Peter proclaims to Cornelius the resurrection of Jesus and that God has appointed Jesus as judge of the living and the dead.
Psalm 118: (1-2), 14-24 (UMH 839).
God's love is victorious! A fitting response to the first reading. Sing at least the response today (response 2). If also chanting, use Tone 1 in B-flat major.
I Corinthians 15:1-11.
Paul declares the things of first importance: the death, burial, and resurrection of Jesus Christ.
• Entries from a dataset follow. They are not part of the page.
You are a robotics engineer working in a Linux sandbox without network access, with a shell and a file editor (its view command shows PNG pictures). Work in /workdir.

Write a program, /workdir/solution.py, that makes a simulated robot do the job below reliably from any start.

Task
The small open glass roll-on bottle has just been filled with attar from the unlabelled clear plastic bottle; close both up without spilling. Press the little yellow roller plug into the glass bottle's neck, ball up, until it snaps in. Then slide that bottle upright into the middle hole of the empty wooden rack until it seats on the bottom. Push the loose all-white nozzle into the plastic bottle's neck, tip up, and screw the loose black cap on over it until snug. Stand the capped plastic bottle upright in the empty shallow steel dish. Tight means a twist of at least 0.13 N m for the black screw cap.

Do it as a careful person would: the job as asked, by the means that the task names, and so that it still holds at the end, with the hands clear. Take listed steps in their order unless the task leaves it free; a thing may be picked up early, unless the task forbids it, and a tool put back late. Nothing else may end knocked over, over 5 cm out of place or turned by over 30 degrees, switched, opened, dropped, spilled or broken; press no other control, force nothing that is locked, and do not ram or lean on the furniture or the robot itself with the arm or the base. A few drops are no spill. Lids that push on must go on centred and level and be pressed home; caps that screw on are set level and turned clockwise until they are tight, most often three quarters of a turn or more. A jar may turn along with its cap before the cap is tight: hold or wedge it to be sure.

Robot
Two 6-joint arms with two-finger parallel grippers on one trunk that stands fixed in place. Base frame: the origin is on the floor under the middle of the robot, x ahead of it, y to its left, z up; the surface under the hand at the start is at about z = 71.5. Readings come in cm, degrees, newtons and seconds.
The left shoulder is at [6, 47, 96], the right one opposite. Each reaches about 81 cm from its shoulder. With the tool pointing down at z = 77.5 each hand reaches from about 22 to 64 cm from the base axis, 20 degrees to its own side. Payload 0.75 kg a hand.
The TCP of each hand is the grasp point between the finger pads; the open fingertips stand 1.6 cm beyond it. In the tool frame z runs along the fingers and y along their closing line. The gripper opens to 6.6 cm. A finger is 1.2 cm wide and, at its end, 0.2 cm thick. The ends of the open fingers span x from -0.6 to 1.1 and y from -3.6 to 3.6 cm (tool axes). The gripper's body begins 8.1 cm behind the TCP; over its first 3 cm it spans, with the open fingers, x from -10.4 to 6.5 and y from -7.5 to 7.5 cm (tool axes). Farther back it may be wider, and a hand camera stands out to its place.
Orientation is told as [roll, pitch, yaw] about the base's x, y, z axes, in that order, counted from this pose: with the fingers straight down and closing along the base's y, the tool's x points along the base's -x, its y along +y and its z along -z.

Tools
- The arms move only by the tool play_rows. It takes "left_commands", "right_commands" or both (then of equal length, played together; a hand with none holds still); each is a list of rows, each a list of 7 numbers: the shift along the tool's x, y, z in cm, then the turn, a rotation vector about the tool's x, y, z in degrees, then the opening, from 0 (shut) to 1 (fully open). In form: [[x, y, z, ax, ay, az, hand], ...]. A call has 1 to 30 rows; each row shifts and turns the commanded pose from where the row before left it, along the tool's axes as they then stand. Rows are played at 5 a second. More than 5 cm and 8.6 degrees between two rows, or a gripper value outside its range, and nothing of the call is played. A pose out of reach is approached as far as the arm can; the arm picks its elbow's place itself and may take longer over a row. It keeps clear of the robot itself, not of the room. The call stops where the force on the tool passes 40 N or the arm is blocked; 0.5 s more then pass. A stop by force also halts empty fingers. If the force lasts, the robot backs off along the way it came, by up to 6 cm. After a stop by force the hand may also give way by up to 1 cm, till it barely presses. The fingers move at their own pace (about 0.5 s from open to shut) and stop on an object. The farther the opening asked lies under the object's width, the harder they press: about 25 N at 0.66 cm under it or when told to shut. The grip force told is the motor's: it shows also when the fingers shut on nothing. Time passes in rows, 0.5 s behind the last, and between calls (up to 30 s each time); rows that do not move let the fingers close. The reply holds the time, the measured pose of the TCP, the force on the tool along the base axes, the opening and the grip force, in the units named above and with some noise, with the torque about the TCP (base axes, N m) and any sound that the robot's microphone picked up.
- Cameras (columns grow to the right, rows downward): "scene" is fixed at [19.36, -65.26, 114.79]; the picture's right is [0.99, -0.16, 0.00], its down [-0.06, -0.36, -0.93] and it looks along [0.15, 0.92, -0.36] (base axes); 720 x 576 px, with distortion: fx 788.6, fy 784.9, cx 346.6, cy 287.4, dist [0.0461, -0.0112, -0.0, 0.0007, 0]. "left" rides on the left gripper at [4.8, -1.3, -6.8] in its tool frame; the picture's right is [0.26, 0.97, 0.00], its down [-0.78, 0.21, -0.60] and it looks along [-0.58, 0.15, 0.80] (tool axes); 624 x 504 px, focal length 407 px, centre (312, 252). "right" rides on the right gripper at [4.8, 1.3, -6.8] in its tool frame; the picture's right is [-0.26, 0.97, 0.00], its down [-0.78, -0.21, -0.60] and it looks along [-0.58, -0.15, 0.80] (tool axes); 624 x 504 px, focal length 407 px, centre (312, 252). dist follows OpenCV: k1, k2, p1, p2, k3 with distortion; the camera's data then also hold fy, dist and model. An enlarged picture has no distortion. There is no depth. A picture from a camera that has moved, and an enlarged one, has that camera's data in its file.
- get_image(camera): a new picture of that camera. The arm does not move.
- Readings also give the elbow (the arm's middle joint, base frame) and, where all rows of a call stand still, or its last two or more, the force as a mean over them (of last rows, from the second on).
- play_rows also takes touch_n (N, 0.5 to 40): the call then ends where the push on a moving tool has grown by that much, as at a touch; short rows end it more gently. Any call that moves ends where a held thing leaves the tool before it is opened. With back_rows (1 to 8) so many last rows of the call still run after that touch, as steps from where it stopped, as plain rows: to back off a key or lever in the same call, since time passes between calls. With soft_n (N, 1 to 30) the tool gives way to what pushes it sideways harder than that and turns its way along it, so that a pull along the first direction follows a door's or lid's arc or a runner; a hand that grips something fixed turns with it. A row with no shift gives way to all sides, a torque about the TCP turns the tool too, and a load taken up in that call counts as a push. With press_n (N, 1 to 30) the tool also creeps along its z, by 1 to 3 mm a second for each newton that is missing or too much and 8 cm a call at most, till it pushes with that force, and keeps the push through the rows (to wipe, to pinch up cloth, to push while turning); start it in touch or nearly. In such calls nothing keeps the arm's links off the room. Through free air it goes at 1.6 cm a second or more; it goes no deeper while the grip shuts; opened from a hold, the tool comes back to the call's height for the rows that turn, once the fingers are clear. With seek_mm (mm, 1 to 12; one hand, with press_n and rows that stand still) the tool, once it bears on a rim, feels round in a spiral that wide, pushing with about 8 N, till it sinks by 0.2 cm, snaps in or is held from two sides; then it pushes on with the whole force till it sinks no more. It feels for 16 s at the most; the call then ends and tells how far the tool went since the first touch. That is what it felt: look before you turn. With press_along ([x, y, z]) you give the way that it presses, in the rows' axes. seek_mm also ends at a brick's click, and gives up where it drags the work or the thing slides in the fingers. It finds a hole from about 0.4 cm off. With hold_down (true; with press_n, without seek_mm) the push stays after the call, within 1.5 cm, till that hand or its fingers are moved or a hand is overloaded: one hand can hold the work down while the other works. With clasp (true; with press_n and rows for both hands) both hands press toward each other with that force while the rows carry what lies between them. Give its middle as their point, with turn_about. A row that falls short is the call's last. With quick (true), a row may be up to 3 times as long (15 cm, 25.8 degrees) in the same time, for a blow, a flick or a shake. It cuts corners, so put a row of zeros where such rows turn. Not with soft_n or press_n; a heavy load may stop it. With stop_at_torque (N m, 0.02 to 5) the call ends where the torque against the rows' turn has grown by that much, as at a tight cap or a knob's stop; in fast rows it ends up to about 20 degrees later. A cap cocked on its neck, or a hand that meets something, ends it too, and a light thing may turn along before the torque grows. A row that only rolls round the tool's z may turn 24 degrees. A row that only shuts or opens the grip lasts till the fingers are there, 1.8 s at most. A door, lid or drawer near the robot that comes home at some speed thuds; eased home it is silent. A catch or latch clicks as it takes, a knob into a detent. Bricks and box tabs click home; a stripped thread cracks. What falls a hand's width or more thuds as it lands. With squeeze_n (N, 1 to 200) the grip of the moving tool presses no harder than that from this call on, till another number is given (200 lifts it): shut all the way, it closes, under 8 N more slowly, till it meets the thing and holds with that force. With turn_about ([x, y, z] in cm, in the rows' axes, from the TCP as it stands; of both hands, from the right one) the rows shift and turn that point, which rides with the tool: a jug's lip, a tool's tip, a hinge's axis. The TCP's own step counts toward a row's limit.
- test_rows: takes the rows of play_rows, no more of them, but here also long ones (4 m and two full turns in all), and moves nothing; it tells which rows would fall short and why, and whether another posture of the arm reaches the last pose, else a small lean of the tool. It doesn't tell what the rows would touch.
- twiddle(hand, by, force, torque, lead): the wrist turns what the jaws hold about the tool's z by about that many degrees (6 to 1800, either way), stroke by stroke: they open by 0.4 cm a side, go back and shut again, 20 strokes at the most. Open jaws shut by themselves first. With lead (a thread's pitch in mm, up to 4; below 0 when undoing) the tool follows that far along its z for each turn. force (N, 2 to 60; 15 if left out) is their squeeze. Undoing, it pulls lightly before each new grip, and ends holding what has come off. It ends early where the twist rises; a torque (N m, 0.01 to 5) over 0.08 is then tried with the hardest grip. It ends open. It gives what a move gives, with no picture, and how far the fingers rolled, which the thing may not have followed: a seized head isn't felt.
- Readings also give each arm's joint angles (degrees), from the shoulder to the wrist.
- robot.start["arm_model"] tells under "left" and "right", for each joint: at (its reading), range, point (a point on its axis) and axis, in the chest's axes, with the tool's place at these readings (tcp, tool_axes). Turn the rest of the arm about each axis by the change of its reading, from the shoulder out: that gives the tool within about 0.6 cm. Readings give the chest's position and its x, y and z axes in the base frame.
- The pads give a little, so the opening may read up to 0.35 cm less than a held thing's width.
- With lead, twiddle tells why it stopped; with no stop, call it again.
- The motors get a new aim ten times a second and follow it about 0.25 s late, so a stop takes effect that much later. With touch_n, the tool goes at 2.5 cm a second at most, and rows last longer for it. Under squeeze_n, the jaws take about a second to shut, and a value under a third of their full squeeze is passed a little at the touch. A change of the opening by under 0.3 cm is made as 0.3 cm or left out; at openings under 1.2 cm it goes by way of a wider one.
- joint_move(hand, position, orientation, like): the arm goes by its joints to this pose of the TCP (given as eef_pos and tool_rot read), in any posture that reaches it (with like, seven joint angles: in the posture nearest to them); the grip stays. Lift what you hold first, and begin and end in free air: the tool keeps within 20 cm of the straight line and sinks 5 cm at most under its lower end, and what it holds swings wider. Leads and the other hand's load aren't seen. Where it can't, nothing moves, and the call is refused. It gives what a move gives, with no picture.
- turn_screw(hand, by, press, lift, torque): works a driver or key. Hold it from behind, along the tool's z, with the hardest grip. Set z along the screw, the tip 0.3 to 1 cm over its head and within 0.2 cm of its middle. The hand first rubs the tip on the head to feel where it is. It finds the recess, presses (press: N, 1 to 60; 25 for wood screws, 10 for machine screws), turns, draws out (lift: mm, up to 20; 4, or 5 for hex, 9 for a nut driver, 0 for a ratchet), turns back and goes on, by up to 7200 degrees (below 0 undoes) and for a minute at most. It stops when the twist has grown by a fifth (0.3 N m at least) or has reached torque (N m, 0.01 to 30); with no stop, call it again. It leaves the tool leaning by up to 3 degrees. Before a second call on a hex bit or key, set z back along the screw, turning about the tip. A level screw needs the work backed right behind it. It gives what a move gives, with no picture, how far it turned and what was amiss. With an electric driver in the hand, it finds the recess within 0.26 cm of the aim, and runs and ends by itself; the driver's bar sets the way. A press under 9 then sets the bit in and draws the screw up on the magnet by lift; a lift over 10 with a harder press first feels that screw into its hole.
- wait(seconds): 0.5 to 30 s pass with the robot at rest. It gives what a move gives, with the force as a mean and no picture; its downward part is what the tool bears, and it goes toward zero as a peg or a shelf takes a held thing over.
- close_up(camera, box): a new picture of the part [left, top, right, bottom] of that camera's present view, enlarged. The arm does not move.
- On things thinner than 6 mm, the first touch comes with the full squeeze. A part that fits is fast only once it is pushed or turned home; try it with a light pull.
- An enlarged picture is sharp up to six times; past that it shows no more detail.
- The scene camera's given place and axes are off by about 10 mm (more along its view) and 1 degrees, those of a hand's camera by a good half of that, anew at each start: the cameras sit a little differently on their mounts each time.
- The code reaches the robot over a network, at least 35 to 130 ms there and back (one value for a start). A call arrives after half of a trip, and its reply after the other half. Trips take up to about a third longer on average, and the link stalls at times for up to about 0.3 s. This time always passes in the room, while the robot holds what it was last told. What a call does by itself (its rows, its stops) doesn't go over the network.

Jesus tells Phillip and Andrew that the time for his glorification; i.e., his execution is drawing near and that those who serve him will be found with him wherever he leads or goes. God ratifies the message with a sound from heaven, which Jesus interprets as a sign that the present spiritual regime's days are about to come to an end.
OR Mark 16:1-8
Mark's account of women who went to embalm the body of Jesus, an empty tomb, a young man in dazzling garments, the announcement of the raising of Jesus, and a commissioning to tell the others. They tell no one (at the time) because of their fear.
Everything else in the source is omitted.